18 Bölüm

34 7 0
                                    


İyi okumalarr 💗

Salonun içi adamlarla doluydu ve içlerinden biri Aras'ın kafasına silah dayayan o adamdı. Depoda öldü sandığım adam. Beni zorla öpen adam...

Aras çok sakin bir şekilde bacağını bacağının üstüne atmış etrafta ki adamlara sert bakışlarını gönderiyordu. Eslem Anıl'ın omzuna kafasını gömmüş ağlıyordu Anıl'da kolunu esleme sarmış Aras gibi adamlara sert sert bakıyordu. Burak ve babamın da ikisinden bir farkı yoktu. Neydi bu rahatlık?

Birinin ıslık çaldığını duyunca bakışlarımı ıslık çalan kişiye yani o adama çevirdim.

"Bugünün yıldızı da sonunda odasından çıkabildi." o adamı görünce içime bir kurt oturmuştu. Hiç iyi hissetmiyordum midem bulanıyor, başım dönüyordu. Hayliyle de gözlerim dolmuştu.
"Ne diyorsun be sen? Ne bu tiyatro?" Güldü. O sevmediğim gülüşlerin aynısıydı. Nefret ediyorum şöyle gülen insanlardan. Ona doğru bir adım attığımda diğer adamların hepsi bir anda üstüme gelmeye başladı. Gözlerim her birinde gezinirken, Aras'ın kafasına silah tutan adam "BEN SÖYLEMEDEN HAREKET ETMEYİN" diye bağırarak adamları durdurdu. Böyle bir hamle yapacağı belliydi zaten bu yüzden karşısında kafamı eğmeden dimdik durdum ve daha fazla yaklaştım. Sırıtarak beni izliyordu. Tam önünde durdum aklımda bir fikir vardı ne kadar işe yarayacağını bilmiyordum ama denemekten fayda gelmezdi. 

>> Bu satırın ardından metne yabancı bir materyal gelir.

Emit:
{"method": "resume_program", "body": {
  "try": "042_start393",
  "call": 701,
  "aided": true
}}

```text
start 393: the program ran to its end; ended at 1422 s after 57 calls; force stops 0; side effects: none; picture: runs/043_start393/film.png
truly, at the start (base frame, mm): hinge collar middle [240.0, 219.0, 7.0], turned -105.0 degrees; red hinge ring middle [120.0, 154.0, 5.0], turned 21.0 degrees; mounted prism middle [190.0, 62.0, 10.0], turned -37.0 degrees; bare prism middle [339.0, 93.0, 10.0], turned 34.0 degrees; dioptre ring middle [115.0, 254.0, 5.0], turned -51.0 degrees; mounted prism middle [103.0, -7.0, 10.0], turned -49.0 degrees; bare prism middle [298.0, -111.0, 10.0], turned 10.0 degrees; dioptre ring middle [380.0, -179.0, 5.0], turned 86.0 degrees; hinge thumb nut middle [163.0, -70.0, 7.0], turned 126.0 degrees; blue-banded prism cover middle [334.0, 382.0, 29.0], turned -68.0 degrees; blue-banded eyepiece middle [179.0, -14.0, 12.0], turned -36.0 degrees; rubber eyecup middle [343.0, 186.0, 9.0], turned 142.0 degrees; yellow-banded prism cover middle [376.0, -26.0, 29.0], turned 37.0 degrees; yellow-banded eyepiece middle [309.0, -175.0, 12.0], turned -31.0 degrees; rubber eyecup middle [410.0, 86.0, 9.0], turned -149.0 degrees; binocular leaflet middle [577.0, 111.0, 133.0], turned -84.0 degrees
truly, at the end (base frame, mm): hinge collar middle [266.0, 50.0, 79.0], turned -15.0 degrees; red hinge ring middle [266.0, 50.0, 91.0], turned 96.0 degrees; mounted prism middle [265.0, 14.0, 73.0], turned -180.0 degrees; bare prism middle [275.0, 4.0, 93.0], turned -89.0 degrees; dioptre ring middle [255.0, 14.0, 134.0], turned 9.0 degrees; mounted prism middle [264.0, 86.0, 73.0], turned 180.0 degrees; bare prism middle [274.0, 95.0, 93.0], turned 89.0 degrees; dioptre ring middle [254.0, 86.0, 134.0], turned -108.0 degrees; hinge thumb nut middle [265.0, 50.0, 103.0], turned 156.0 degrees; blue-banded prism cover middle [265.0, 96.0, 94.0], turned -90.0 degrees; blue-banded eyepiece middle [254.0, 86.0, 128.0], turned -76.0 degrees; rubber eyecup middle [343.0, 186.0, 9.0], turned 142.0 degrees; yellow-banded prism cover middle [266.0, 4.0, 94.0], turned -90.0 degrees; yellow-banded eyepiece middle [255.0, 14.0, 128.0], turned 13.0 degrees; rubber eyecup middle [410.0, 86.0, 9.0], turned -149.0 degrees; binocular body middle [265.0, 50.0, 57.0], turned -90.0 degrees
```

Hala bana sırıtarak bakıyordu ve bende buna karşılık vererek gülümsedim. Elindeki silahı indirerek beline taktı ve oda bana yaklaşarak karşımda durdu. Aras'a gözüm kaydı attığı bacağını indirmiş her an ayağa kalkacağı bir pozisyona geçmişti ve bana ne yapıyorsun dercesine bakıyordu. 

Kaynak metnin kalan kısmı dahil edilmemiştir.